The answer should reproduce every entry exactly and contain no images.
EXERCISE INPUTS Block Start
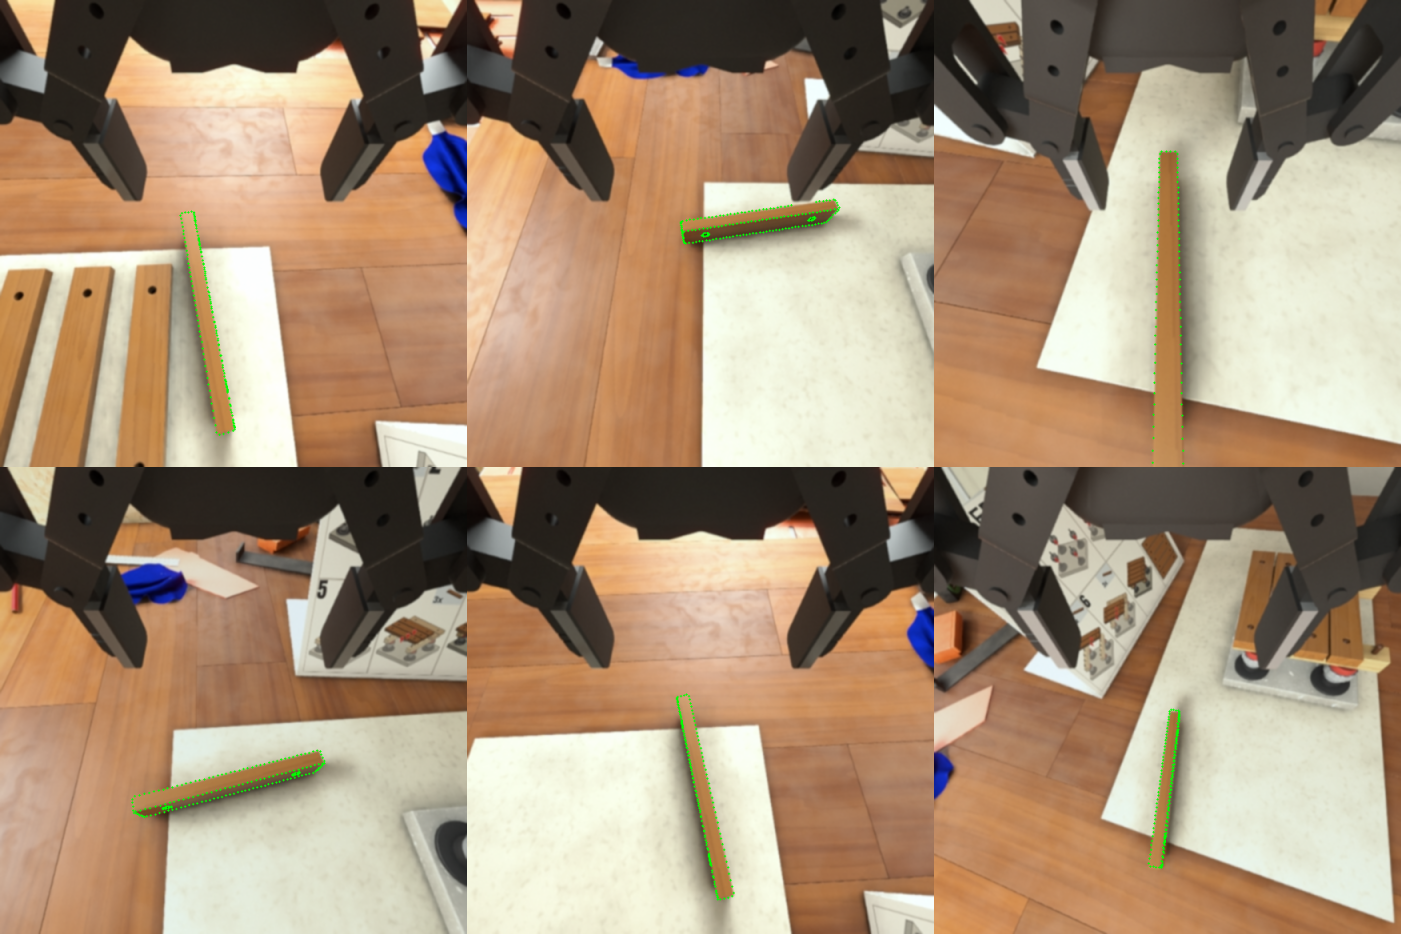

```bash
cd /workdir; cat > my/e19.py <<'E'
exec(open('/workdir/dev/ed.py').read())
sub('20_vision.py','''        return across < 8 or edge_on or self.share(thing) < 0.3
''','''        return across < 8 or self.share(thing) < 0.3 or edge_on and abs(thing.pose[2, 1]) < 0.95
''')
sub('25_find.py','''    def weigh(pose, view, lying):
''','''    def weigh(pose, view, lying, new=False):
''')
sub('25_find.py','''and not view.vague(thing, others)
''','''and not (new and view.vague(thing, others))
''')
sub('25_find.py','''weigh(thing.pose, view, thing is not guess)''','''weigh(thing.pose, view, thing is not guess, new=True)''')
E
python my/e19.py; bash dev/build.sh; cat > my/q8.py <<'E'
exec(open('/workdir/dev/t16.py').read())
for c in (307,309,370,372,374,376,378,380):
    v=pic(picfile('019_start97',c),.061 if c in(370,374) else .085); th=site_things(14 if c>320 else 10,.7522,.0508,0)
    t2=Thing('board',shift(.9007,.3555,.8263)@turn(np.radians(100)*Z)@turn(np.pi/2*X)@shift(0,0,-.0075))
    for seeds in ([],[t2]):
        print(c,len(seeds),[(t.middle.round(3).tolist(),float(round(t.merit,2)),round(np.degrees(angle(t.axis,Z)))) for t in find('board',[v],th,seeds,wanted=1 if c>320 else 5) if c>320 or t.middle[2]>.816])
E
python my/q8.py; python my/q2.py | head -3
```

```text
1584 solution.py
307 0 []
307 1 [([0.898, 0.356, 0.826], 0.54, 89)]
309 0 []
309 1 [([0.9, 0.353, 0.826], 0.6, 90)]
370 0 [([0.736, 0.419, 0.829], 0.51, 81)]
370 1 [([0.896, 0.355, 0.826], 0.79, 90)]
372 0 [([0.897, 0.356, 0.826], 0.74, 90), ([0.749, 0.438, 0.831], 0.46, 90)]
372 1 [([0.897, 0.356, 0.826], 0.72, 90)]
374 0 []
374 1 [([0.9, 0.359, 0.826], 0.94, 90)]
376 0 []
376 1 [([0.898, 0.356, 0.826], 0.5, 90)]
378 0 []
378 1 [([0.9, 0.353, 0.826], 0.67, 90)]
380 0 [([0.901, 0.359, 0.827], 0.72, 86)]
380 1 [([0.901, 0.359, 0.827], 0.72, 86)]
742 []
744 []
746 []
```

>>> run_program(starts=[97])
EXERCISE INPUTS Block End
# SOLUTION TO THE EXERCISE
```bash
cd /workdir; cat > my/e19.py <<'E'
exec(open('/workdir/dev/ed.py').read())
sub('20_vision.py','''        return across < 8 or edge_on or self.share(thing) < 0.3
''','''        return across < 8 or self.share(thing) < 0.3 or edge_on and abs(thing.pose[2, 1]) < 0.95
''')
sub('25_find.py','''    def weigh(pose, view, lying):
''','''    def weigh(pose, view, lying, new=False):
''')
sub('25_find.py','''and not view.vague(thing, others)
''','''and not (new and view.vague(thing, others))
''')
sub('25_find.py','''weigh(thing.pose, view, thing is not guess)''','''weigh(thing.pose, view, thing is not guess, new=True)''')
E
python my/e19.py; bash dev/build.sh; cat > my/q8.py <<'E'
exec(open('/workdir/dev/t16.py').read())
for c in (307,309,370,372,374,376,378,380):
    v=pic(picfile('019_start97',c),.061 if c in(370,374) else .085); th=site_things(14 if c>320 else 10,.7522,.0508,0)
    t2=Thing('board',shift(.9007,.3555,.8263)@turn(np.radians(100)*Z)@turn(np.pi/2*X)@shift(0,0,-.0075))
    for seeds in ([],[t2]):
        print(c,len(seeds),[(t.middle.round(3).tolist(),float(round(t.merit,2)),round(np.degrees(angle(t.axis,Z)))) for t in find('board',[v],th,seeds,wanted=1 if c>320 else 5) if c>320 or t.middle[2]>.816])
E
python my/q8.py; python my/q2.py | head -3
```

```text
1584 solution.py
307 0 []
307 1 [([0.898, 0.356, 0.826], 0.54, 89)]
309 0 []
309 1 [([0.9, 0.353, 0.826], 0.6, 90)]
370 0 [([0.736, 0.419, 0.829], 0.51, 81)]
370 1 [([0.896, 0.355, 0.826], 0.79, 90)]
372 0 [([0.897, 0.356, 0.826], 0.74, 90), ([0.749, 0.438, 0.831], 0.46, 90)]
372 1 [([0.897, 0.356, 0.826], 0.72, 90)]
374 0 []
374 1 [([0.9, 0.359, 0.826], 0.94, 90)]
376 0 []
376 1 [([0.898, 0.356, 0.826], 0.5, 90)]
378 0 []
378 1 [([0.9, 0.353, 0.826], 0.67, 90)]
380 0 [([0.901, 0.359, 0.827], 0.72, 86)]
380 1 [([0.901, 0.359, 0.827], 0.72, 86)]
742 []
744 []
746 []
```

>>> run_program(starts=[97])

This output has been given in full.